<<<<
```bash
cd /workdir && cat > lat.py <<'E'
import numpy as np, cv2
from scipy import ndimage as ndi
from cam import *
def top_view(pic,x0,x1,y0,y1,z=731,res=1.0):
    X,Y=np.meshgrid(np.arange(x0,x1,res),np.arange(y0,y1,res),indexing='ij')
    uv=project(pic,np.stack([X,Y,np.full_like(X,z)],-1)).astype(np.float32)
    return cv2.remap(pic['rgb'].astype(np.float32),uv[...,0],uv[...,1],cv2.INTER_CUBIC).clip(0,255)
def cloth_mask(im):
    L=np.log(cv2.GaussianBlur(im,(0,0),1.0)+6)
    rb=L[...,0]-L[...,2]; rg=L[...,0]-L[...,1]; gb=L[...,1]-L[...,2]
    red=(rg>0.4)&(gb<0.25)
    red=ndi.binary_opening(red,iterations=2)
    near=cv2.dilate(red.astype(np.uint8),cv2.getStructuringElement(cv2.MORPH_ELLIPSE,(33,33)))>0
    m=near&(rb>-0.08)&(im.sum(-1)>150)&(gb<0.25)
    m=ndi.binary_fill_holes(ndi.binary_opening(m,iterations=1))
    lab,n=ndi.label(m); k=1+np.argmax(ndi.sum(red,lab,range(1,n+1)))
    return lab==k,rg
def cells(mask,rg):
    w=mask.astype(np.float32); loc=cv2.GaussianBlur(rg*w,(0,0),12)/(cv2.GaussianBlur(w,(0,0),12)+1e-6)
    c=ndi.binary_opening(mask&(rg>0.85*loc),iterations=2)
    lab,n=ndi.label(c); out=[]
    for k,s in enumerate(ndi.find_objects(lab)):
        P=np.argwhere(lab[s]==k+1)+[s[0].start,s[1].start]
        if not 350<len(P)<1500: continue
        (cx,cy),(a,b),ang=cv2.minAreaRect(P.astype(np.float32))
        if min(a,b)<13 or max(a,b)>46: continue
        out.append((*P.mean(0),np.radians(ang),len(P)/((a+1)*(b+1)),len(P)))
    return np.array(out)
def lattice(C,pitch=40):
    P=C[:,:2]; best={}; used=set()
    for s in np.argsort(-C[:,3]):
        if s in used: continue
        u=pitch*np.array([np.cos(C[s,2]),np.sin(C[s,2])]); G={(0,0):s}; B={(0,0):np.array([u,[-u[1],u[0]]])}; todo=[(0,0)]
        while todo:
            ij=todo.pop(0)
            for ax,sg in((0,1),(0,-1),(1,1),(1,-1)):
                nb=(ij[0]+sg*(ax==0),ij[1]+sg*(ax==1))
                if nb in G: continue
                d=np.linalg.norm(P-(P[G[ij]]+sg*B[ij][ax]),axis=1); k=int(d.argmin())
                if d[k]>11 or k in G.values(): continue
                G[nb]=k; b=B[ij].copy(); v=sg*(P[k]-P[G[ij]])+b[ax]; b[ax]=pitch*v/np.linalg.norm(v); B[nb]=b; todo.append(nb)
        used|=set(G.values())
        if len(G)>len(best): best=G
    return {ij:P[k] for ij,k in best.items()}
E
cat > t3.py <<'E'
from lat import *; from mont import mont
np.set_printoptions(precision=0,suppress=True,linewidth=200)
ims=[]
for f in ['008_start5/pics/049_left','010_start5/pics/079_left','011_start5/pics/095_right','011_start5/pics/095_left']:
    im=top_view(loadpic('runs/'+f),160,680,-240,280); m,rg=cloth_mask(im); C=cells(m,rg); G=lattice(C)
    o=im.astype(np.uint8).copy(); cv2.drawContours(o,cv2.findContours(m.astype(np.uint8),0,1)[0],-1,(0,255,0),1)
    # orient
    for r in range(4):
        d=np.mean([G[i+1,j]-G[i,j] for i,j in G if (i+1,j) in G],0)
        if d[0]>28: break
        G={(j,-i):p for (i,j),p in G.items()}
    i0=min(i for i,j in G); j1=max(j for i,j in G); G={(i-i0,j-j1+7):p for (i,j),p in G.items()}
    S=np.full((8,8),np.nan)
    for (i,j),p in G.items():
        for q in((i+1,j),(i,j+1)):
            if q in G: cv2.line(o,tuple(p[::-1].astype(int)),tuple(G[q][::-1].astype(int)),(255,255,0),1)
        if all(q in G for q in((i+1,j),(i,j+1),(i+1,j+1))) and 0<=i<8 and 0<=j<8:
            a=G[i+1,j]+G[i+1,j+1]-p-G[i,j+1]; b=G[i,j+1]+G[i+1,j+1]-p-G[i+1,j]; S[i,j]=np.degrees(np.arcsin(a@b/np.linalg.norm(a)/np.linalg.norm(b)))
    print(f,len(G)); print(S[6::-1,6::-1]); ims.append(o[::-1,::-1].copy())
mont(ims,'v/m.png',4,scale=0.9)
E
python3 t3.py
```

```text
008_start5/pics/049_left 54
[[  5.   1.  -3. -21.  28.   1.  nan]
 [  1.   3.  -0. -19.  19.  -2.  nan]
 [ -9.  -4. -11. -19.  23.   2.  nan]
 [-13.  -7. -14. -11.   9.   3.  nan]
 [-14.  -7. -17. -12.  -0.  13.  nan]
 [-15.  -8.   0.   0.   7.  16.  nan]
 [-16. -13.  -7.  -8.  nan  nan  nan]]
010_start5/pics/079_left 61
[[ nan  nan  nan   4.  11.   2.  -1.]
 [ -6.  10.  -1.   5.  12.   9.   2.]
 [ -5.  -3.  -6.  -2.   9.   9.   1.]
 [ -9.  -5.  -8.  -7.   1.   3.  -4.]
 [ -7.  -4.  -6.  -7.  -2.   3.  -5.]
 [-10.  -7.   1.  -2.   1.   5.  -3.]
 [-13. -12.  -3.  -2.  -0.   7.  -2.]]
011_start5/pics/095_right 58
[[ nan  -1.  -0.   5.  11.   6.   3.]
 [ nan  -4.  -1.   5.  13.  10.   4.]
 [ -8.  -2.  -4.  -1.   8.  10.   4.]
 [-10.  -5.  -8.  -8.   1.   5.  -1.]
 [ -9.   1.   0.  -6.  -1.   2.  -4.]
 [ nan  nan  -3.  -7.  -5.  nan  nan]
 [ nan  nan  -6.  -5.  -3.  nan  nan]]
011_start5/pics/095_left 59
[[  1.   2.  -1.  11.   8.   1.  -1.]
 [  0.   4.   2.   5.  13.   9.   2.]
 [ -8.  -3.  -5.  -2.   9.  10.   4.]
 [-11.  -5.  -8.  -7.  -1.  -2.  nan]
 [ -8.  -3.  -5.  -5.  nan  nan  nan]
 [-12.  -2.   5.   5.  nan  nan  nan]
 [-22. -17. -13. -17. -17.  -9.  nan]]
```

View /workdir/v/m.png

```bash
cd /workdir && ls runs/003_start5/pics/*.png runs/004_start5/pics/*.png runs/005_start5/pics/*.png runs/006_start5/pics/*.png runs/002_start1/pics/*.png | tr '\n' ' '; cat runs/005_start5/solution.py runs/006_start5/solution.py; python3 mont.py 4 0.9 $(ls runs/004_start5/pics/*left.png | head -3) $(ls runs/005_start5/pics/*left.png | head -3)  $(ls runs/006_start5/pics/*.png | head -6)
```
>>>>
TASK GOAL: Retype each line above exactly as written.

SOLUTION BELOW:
```bash
cd /workdir && cat > lat.py <<'E'
import numpy as np, cv2
from scipy import ndimage as ndi
from cam import *
def top_view(pic,x0,x1,y0,y1,z=731,res=1.0):
    X,Y=np.meshgrid(np.arange(x0,x1,res),np.arange(y0,y1,res),indexing='ij')
    uv=project(pic,np.stack([X,Y,np.full_like(X,z)],-1)).astype(np.float32)
    return cv2.remap(pic['rgb'].astype(np.float32),uv[...,0],uv[...,1],cv2.INTER_CUBIC).clip(0,255)
def cloth_mask(im):
    L=np.log(cv2.GaussianBlur(im,(0,0),1.0)+6)
    rb=L[...,0]-L[...,2]; rg=L[...,0]-L[...,1]; gb=L[...,1]-L[...,2]
    red=(rg>0.4)&(gb<0.25)
    red=ndi.binary_opening(red,iterations=2)
    near=cv2.dilate(red.astype(np.uint8),cv2.getStructuringElement(cv2.MORPH_ELLIPSE,(33,33)))>0
    m=near&(rb>-0.08)&(im.sum(-1)>150)&(gb<0.25)
    m=ndi.binary_fill_holes(ndi.binary_opening(m,iterations=1))
    lab,n=ndi.label(m); k=1+np.argmax(ndi.sum(red,lab,range(1,n+1)))
    return lab==k,rg
def cells(mask,rg):
    w=mask.astype(np.float32); loc=cv2.GaussianBlur(rg*w,(0,0),12)/(cv2.GaussianBlur(w,(0,0),12)+1e-6)
    c=ndi.binary_opening(mask&(rg>0.85*loc),iterations=2)
    lab,n=ndi.label(c); out=[]
    for k,s in enumerate(ndi.find_objects(lab)):
        P=np.argwhere(lab[s]==k+1)+[s[0].start,s[1].start]
        if not 350<len(P)<1500: continue
        (cx,cy),(a,b),ang=cv2.minAreaRect(P.astype(np.float32))
        if min(a,b)<13 or max(a,b)>46: continue
        out.append((*P.mean(0),np.radians(ang),len(P)/((a+1)*(b+1)),len(P)))
    return np.array(out)
def lattice(C,pitch=40):
    P=C[:,:2]; best={}; used=set()
    for s in np.argsort(-C[:,3]):
        if s in used: continue
        u=pitch*np.array([np.cos(C[s,2]),np.sin(C[s,2])]); G={(0,0):s}; B={(0,0):np.array([u,[-u[1],u[0]]])}; todo=[(0,0)]
        while todo:
            ij=todo.pop(0)
            for ax,sg in((0,1),(0,-1),(1,1),(1,-1)):
                nb=(ij[0]+sg*(ax==0),ij[1]+sg*(ax==1))
                if nb in G: continue
                d=np.linalg.norm(P-(P[G[ij]]+sg*B[ij][ax]),axis=1); k=int(d.argmin())
                if d[k]>11 or k in G.values(): continue
                G[nb]=k; b=B[ij].copy(); v=sg*(P[k]-P[G[ij]])+b[ax]; b[ax]=pitch*v/np.linalg.norm(v); B[nb]=b; todo.append(nb)
        used|=set(G.values())
        if len(G)>len(best): best=G
    return {ij:P[k] for ij,k in best.items()}
E
cat > t3.py <<'E'
from lat import *; from mont import mont
np.set_printoptions(precision=0,suppress=True,linewidth=200)
ims=[]
for f in ['008_start5/pics/049_left','010_start5/pics/079_left','011_start5/pics/095_right','011_start5/pics/095_left']:
    im=top_view(loadpic('runs/'+f),160,680,-240,280); m,rg=cloth_mask(im); C=cells(m,rg); G=lattice(C)
    o=im.astype(np.uint8).copy(); cv2.drawContours(o,cv2.findContours(m.astype(np.uint8),0,1)[0],-1,(0,255,0),1)
    # orient
    for r in range(4):
        d=np.mean([G[i+1,j]-G[i,j] for i,j in G if (i+1,j) in G],0)
        if d[0]>28: break
        G={(j,-i):p for (i,j),p in G.items()}
    i0=min(i for i,j in G); j1=max(j for i,j in G); G={(i-i0,j-j1+7):p for (i,j),p in G.items()}
    S=np.full((8,8),np.nan)
    for (i,j),p in G.items():
        for q in((i+1,j),(i,j+1)):
            if q in G: cv2.line(o,tuple(p[::-1].astype(int)),tuple(G[q][::-1].astype(int)),(255,255,0),1)
        if all(q in G for q in((i+1,j),(i,j+1),(i+1,j+1))) and 0<=i<8 and 0<=j<8:
            a=G[i+1,j]+G[i+1,j+1]-p-G[i,j+1]; b=G[i,j+1]+G[i+1,j+1]-p-G[i+1,j]; S[i,j]=np.degrees(np.arcsin(a@b/np.linalg.norm(a)/np.linalg.norm(b)))
    print(f,len(G)); print(S[6::-1,6::-1]); ims.append(o[::-1,::-1].copy())
mont(ims,'v/m.png',4,scale=0.9)
E
python3 t3.py
```

```text
008_start5/pics/049_left 54
[[  5.   1.  -3. -21.  28.   1.  nan]
 [  1.   3.  -0. -19.  19.  -2.  nan]
 [ -9.  -4. -11. -19.  23.   2.  nan]
 [-13.  -7. -14. -11.   9.   3.  nan]
 [-14.  -7. -17. -12.  -0.  13.  nan]
 [-15.  -8.   0.   0.   7.  16.  nan]
 [-16. -13.  -7.  -8.  nan  nan  nan]]
010_start5/pics/079_left 61
[[ nan  nan  nan   4.  11.   2.  -1.]
 [ -6.  10.  -1.   5.  12.   9.   2.]
 [ -5.  -3.  -6.  -2.   9.   9.   1.]
 [ -9.  -5.  -8.  -7.   1.   3.  -4.]
 [ -7.  -4.  -6.  -7.  -2.   3.  -5.]
 [-10.  -7.   1.  -2.   1.   5.  -3.]
 [-13. -12.  -3.  -2.  -0.   7.  -2.]]
011_start5/pics/095_right 58
[[ nan  -1.  -0.   5.  11.   6.   3.]
 [ nan  -4.  -1.   5.  13.  10.   4.]
 [ -8.  -2.  -4.  -1.   8.  10.   4.]
 [-10.  -5.  -8.  -8.   1.   5.  -1.]
 [ -9.   1.   0.  -6.  -1.   2.  -4.]
 [ nan  nan  -3.  -7.  -5.  nan  nan]
 [ nan  nan  -6.  -5.  -3.  nan  nan]]
011_start5/pics/095_left 59
[[  1.   2.  -1.  11.   8.   1.  -1.]
 [  0.   4.   2.   5.  13.   9.   2.]
 [ -8.  -3.  -5.  -2.   9.  10.   4.]
 [-11.  -5.  -8.  -7.  -1.  -2.  nan]
 [ -8.  -3.  -5.  -5.  nan  nan  nan]
 [-12.  -2.   5.   5.  nan  nan  nan]
 [-22. -17. -13. -17. -17.  -9.  nan]]
```

View /workdir/v/m.png

```bash
cd /workdir && ls runs/003_start5/pics/*.png runs/004_start5/pics/*.png runs/005_start5/pics/*.png runs/006_start5/pics/*.png runs/002_start1/pics/*.png | tr '\n' ' '; cat runs/005_start5/solution.py runs/006_start5/solution.py; python3 mont.py 4 0.9 $(ls runs/004_start5/pics/*left.png | head -3) $(ls runs/005_start5/pics/*left.png | head -3)  $(ls runs/006_start5/pics/*.png | head -6)
```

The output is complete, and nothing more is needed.